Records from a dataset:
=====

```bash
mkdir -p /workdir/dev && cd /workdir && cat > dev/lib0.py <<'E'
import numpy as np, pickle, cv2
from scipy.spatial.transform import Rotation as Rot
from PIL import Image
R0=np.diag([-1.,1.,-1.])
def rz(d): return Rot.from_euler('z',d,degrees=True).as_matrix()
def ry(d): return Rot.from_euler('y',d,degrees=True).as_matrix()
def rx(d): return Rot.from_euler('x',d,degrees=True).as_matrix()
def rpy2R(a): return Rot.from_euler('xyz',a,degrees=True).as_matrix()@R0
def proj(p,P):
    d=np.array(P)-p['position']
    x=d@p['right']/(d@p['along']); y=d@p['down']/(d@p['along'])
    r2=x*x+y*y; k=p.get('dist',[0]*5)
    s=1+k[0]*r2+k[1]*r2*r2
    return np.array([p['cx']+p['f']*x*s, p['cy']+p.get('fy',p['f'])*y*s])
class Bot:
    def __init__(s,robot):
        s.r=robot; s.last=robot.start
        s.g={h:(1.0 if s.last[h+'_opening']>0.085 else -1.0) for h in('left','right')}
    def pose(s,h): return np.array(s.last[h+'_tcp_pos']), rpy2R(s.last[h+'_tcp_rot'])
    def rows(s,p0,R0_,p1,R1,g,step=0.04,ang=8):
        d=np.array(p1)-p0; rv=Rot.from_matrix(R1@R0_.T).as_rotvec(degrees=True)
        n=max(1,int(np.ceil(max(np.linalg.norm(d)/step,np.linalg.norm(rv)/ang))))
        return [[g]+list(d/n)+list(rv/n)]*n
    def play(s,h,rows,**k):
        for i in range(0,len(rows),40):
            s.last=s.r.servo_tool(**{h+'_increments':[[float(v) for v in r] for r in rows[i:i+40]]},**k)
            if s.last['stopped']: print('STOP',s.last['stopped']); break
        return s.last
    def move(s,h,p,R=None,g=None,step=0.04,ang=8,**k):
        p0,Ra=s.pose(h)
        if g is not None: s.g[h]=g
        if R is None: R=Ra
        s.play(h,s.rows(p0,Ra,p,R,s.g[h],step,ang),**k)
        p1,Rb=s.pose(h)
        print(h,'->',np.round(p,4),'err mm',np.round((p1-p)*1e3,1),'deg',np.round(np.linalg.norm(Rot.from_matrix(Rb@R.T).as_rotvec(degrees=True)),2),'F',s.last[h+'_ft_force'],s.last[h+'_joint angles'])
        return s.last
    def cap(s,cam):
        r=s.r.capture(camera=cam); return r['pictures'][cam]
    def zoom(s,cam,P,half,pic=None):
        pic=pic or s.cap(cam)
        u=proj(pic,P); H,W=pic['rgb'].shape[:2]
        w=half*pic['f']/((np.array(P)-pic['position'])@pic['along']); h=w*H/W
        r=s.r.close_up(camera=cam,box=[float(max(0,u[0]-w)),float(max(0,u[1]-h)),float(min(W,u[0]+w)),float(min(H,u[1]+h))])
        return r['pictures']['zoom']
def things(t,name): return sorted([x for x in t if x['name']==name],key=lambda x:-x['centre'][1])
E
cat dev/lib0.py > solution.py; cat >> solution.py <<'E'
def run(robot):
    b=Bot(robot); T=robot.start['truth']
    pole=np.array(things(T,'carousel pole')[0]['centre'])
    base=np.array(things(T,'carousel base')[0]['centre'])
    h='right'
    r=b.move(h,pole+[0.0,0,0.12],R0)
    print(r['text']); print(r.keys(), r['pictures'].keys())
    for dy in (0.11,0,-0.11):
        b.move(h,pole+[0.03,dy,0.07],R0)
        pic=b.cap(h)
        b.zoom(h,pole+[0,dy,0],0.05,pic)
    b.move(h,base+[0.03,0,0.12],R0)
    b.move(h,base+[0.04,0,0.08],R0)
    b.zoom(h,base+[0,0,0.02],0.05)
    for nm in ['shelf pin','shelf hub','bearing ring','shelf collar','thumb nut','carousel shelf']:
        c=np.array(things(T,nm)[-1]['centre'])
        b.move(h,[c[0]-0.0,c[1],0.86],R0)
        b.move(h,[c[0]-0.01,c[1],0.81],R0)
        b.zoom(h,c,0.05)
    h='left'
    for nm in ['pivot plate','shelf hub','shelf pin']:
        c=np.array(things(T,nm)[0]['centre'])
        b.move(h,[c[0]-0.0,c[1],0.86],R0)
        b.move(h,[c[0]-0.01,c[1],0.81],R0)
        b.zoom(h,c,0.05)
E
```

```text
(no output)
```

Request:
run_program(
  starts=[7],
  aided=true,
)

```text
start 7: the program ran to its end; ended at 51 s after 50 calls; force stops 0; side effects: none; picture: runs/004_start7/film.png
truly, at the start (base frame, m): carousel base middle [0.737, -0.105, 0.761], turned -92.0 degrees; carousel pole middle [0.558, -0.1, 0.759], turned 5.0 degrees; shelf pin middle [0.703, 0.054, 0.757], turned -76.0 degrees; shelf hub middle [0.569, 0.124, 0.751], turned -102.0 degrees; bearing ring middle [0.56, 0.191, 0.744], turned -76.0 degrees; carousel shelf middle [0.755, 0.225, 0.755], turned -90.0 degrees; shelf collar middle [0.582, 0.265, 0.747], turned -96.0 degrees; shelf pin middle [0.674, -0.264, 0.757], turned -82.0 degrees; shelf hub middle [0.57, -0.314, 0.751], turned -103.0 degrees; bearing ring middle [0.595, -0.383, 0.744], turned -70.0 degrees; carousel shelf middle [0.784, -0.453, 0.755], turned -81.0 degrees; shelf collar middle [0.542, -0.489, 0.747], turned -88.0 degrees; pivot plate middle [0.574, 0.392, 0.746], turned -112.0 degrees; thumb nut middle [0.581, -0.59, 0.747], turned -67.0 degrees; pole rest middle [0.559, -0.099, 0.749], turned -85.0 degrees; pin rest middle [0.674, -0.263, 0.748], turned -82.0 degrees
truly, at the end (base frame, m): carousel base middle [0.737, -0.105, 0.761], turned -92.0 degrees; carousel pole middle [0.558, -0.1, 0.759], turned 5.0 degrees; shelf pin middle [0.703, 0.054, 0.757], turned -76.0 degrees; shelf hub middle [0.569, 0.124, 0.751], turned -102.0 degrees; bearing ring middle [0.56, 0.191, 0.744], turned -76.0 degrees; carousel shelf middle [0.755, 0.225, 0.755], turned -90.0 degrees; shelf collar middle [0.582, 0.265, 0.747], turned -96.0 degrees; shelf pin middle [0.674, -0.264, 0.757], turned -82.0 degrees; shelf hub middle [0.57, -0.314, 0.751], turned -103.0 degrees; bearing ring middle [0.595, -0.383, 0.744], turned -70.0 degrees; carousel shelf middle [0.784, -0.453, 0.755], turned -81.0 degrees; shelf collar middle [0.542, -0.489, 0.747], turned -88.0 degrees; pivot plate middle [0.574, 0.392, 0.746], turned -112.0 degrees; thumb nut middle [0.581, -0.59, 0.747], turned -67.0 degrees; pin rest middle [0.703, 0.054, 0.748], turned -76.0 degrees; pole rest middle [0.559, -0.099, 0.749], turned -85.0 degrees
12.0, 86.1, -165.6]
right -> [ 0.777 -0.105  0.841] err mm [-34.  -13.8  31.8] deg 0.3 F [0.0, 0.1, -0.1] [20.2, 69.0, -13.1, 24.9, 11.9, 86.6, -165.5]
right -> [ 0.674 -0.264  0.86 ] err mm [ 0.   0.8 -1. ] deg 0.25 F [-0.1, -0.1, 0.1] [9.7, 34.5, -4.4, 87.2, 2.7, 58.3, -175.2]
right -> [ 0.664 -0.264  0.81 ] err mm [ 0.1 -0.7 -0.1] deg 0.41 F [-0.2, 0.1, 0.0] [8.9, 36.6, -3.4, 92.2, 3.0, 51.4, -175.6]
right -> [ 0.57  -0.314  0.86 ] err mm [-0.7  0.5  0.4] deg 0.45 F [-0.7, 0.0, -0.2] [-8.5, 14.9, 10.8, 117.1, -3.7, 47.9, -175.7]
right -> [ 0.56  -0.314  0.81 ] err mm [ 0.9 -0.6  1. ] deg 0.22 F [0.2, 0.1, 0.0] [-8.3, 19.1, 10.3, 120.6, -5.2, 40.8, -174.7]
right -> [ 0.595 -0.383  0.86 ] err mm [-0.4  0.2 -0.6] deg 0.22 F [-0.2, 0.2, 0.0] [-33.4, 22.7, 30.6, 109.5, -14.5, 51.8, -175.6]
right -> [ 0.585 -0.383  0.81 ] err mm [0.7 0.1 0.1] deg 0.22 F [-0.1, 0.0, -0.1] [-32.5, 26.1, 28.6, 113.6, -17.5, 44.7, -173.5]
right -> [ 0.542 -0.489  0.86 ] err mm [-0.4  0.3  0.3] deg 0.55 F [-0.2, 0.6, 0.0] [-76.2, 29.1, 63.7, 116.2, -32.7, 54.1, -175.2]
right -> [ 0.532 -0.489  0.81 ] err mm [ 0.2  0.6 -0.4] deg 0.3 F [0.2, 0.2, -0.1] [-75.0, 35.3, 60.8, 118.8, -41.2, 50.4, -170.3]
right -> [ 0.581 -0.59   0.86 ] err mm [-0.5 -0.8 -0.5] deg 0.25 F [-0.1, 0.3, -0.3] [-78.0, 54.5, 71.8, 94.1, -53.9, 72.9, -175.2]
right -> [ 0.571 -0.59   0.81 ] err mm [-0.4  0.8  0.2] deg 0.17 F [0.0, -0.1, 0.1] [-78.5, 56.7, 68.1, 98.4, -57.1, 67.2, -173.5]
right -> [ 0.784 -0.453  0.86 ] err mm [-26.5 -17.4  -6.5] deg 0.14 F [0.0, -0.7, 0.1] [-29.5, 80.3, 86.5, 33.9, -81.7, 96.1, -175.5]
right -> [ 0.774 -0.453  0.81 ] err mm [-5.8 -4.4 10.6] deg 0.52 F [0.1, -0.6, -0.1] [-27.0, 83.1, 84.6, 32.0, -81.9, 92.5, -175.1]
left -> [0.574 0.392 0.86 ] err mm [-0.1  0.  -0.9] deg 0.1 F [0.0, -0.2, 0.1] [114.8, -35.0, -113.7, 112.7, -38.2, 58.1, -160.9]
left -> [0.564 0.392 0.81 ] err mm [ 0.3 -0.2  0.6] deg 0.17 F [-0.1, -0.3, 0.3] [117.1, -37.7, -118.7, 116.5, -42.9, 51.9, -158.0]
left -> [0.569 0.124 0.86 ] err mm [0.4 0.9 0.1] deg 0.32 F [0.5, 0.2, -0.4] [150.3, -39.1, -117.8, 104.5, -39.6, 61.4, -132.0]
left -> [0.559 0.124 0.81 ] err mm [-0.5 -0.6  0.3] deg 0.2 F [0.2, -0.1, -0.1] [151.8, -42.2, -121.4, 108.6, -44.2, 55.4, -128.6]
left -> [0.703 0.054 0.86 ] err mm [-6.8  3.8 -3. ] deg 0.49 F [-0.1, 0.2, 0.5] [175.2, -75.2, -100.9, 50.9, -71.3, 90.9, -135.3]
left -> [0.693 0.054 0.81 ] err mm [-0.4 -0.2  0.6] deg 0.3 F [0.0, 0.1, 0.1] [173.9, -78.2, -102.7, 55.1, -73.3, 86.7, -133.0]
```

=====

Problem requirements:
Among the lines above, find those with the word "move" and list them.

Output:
    def move(s,h,p,R=None,g=None,step=0.04,ang=8,**k):
    r=b.move(h,pole+[0.0,0,0.12],R0)
        b.move(h,pole+[0.03,dy,0.07],R0)
    b.move(h,base+[0.03,0,0.12],R0)
    b.move(h,base+[0.04,0,0.08],R0)
        b.move(h,[c[0]-0.0,c[1],0.86],R0)
        b.move(h,[c[0]-0.01,c[1],0.81],R0)
        b.move(h,[c[0]-0.0,c[1],0.86],R0)
        b.move(h,[c[0]-0.01,c[1],0.81],R0)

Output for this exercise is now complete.